İktidar “enflasyon düşecek” masalları ile vatandaşı oyalarken, gelecek yılın bu yıldan daha kötü olacağı şimdiden görülüyor.
***
EKONOMİYİ KİM ÇÖKERTTİ?
“Ben ekonomistim ve ekonominin sorumlusu benim ben” diyen Cumhurbaşkanı Erdoğan’ın, “Ekonomiyi çökertme girişimlerinin son 6 yılda milletimizin hayatında yol açtığı zorlukların farkındayız” sözlerine cevap veren DP İzmir Milletvekili Salih Uzun’un, “Ekonomimizi dışarıdan değil içeriden çökertme girişimleri” ile Erdoğan’ın son yıllarda söylediği sözleri sıralamış. Bu da işin özeti olmuş.
Uzun’un aktardığına göre Erdoğan çeşitli tarihlerde şu ifadeleri kullandı: “Anayasa Mahkemesinin kararına uymuyorum, saygı da duymuyorum”, “Merkez Bankası Başkanı’nı görevden aldık, çünkü laf dinlemiyordu”, “Nas ortada dururken sana bana ne oluyor?”, “Faiz sebep enflasyon neticedir. Bu da benim tezimdir”, “Kur getirisi mevduat kazancının üstünde ise aradaki farkı vatandaşa ödeyeceğiz.”
Şimdi siz karar verin, ekonomi dış güçlerle mi, iç güçlere mi çökmüş? Şimdi siz karar verin: Ekonomiyi dış güçler mi iç güçler mi çökertmiş!
***
ASGARÎ ÜCRETİ BELİRLEME YANLIŞLIĞI
ABD’de yatırımcılara asgarî ücretin yüzde 25 artacağını söyleyenler, bu rakamın hedeflenen enflasyon rakamından daha düşük olduğunu biliyorlar. Kaldı ki, bunu söyleyenler bu yılın enflasyon hedefini kaç kare yükselttiklerini hatırlamıyor olamazlar.
Yeni yıl yaklaşırken milyonların gözü Aralık ayında yapılacak Asgarî Ücret Tespit Komisyonu toplantısına çevrilmişken, hükûmete ortak çağrıda bulunan 118 iktisatçı, asgarî ücret artışlarında gerçekleşen enflasyon oranının dikkate alınması gerektiğini vurguladı. Bu çağrı dikkate alınmalıdır.

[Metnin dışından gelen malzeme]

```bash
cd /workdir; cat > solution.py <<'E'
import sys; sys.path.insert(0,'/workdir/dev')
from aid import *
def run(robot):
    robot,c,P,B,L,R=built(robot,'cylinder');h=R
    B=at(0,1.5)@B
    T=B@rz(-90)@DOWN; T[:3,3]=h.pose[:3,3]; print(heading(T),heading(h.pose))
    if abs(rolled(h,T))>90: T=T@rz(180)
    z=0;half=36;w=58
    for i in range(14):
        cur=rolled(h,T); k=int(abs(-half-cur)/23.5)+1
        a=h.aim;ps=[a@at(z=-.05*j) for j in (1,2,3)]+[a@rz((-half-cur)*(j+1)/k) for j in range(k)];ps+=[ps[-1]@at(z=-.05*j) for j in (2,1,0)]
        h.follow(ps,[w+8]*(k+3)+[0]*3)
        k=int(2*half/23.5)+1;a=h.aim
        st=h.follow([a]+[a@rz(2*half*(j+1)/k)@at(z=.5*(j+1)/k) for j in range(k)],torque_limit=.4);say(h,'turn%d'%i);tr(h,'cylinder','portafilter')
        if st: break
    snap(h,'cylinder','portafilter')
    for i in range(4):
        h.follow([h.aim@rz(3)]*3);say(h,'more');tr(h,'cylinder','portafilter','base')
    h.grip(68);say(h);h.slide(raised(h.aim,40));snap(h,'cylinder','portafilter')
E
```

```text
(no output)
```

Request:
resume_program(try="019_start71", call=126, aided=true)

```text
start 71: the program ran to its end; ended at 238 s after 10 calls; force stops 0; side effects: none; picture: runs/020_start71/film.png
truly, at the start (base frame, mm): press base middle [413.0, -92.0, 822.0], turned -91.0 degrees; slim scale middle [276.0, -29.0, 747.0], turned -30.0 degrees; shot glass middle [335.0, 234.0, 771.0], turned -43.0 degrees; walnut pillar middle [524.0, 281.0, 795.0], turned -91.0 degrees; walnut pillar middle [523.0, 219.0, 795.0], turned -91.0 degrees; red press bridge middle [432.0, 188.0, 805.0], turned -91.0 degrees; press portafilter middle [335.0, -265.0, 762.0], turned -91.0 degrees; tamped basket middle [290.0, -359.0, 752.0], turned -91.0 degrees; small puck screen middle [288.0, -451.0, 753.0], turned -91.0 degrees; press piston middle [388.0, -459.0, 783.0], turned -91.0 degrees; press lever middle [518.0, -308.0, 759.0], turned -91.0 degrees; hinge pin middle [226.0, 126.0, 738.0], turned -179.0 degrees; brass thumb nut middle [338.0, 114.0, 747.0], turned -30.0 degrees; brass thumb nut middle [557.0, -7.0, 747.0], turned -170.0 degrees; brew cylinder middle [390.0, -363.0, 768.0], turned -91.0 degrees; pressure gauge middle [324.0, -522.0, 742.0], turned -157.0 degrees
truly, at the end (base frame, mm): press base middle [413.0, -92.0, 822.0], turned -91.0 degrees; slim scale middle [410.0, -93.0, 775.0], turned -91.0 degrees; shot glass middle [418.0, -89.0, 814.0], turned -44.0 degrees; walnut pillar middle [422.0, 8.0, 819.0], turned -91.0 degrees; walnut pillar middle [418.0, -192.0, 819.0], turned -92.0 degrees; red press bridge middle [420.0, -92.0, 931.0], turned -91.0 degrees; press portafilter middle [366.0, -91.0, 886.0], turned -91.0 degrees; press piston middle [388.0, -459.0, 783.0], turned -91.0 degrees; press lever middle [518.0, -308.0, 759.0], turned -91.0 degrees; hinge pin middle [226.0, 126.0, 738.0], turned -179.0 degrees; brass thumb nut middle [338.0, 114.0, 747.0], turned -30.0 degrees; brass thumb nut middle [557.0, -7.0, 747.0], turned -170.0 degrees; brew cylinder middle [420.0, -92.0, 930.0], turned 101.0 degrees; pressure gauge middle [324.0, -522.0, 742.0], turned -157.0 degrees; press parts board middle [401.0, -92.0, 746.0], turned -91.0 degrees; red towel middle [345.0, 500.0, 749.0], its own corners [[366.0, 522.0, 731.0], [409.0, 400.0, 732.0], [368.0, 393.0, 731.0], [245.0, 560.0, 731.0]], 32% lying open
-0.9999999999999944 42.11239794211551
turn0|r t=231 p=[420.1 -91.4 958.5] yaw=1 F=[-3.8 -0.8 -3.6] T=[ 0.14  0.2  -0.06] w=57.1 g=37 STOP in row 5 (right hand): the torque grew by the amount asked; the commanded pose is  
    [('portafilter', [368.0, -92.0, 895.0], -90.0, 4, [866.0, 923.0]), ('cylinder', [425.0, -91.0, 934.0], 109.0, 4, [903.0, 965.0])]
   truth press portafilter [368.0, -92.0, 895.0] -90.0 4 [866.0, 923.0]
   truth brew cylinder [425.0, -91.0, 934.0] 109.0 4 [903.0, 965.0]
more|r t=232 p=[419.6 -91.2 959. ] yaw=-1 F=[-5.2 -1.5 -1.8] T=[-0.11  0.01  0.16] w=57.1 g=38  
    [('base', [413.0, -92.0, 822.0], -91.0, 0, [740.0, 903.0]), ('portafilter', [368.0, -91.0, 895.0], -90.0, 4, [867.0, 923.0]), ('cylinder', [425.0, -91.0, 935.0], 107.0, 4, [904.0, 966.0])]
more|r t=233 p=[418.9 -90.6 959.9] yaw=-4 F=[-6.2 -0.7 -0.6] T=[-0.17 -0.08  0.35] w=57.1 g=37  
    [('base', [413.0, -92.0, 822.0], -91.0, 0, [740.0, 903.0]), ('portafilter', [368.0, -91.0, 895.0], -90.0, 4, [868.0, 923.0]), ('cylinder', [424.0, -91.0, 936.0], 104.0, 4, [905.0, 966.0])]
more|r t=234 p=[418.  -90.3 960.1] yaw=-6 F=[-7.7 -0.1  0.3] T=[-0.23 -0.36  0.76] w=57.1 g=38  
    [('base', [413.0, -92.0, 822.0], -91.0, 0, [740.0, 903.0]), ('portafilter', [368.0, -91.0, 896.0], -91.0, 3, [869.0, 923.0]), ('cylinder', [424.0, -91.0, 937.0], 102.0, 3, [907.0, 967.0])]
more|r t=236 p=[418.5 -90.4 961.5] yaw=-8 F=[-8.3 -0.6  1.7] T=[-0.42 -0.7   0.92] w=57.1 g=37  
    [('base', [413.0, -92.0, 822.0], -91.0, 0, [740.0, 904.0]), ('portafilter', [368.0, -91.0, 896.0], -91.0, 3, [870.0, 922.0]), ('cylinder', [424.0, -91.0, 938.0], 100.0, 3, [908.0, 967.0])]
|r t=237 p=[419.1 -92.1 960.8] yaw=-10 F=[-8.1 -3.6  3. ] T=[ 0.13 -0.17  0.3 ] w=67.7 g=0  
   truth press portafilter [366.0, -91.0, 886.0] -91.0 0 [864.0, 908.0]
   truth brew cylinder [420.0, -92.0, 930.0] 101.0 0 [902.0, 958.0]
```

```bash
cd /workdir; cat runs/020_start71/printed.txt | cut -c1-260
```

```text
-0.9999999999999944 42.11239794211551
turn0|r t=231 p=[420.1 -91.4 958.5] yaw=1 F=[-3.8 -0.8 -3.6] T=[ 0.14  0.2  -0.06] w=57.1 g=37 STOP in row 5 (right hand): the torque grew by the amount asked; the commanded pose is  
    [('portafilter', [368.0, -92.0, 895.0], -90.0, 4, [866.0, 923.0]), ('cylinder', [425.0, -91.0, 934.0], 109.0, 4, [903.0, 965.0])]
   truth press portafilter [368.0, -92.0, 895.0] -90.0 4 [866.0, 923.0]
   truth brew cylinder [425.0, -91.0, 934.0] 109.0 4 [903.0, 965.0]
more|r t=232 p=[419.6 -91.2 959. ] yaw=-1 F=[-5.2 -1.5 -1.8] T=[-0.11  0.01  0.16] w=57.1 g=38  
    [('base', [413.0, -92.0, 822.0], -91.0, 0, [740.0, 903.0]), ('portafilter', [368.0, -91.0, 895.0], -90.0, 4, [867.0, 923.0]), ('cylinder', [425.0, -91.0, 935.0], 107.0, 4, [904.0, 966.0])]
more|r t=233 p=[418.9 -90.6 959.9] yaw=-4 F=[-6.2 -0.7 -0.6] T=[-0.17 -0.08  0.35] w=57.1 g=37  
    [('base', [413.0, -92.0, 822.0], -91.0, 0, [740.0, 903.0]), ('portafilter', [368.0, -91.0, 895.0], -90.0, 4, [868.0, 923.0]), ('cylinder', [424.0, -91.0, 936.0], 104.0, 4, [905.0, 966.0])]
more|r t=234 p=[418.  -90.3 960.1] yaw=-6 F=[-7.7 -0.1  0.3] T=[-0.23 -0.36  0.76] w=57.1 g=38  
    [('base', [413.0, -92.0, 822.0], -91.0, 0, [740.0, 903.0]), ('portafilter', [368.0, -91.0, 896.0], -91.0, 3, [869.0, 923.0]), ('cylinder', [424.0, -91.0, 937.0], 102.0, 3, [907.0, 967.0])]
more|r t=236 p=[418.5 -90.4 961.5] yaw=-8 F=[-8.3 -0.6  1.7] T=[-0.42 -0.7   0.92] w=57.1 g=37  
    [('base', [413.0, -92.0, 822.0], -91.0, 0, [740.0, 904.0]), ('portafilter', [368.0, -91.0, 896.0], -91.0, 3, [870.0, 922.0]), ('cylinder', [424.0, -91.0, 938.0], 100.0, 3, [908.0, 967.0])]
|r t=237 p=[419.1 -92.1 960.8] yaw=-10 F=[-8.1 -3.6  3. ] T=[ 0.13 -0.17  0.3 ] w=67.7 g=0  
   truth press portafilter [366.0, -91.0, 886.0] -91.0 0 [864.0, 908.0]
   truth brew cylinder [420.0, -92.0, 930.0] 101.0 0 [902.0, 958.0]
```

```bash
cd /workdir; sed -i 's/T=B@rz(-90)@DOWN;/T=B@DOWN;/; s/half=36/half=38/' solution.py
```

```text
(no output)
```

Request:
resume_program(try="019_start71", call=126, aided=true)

Temmuz ayında asgari ücrete zam yapmayan hükümet, eğer yüzde 25 zam yapmayı düşünüyorsa şu anda 17 bin lira olan asgarî ücret 21.250 civarında olacak. Bu durumda 2025 yılında asgarî ücretli çalışanlar açlık sınırında yaşamayı sürdürecek.
Bilimden uzak yapılan ekonomi uygulamaları…
Hiç değilse bu konuda söz sahibi insanların sözlerine kulak vermeli. Aksi takdirde, halkın yaşam standartları daha da düşmeye devam edecektir.